Ah, Japanese beetles – 2 questions no less. Yes, they can be a problem on Christmas trees – I have seen them on the leaders and they can chow down because they are big.
The pheromone (which is what is in those hanging beetle traps for sale everywhere) is good at attracting the adults but not good at getting them all in the bag so don’t bother with traps as a control measure unless you can blanket the whole area- or attract them to some other area where they aren’t doing damage to plants you want. They are useful to monitor when the adults arrive and then take it away.

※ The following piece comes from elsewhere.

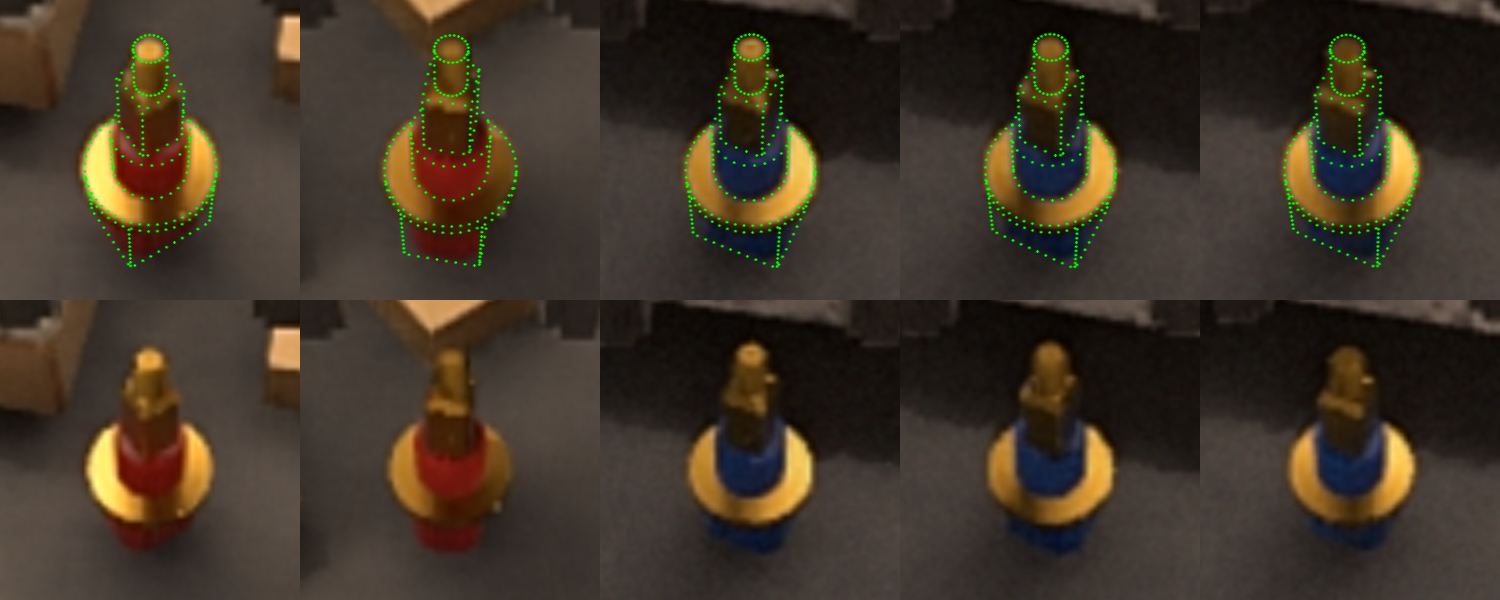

If just a few trees have adults – knock them off into soapy water (I can hear your eyes rolling) (A note from a reader –
Knocking the beetles off into soapy water is actually pretty quick and easy if you do it in the morning. They fly off if you wait until later. When you crush them you call in more according to Brian Nault (Cornell Entomology faculty).)
For treating adults 1029-2154 GDD for foliar sprays and it may take several applications. They tend to be localized where I have seen them – so you wouldn’t have to spray everything – but since you are scouting your fields you will know where they are. And write it down for next year – to learn if they tend to appear in the same place every year. (I don’t know the answer to that. One would think they would lay eggs near where they feed, but they have preferences for egg laying sites – grassy areas – and can fly.)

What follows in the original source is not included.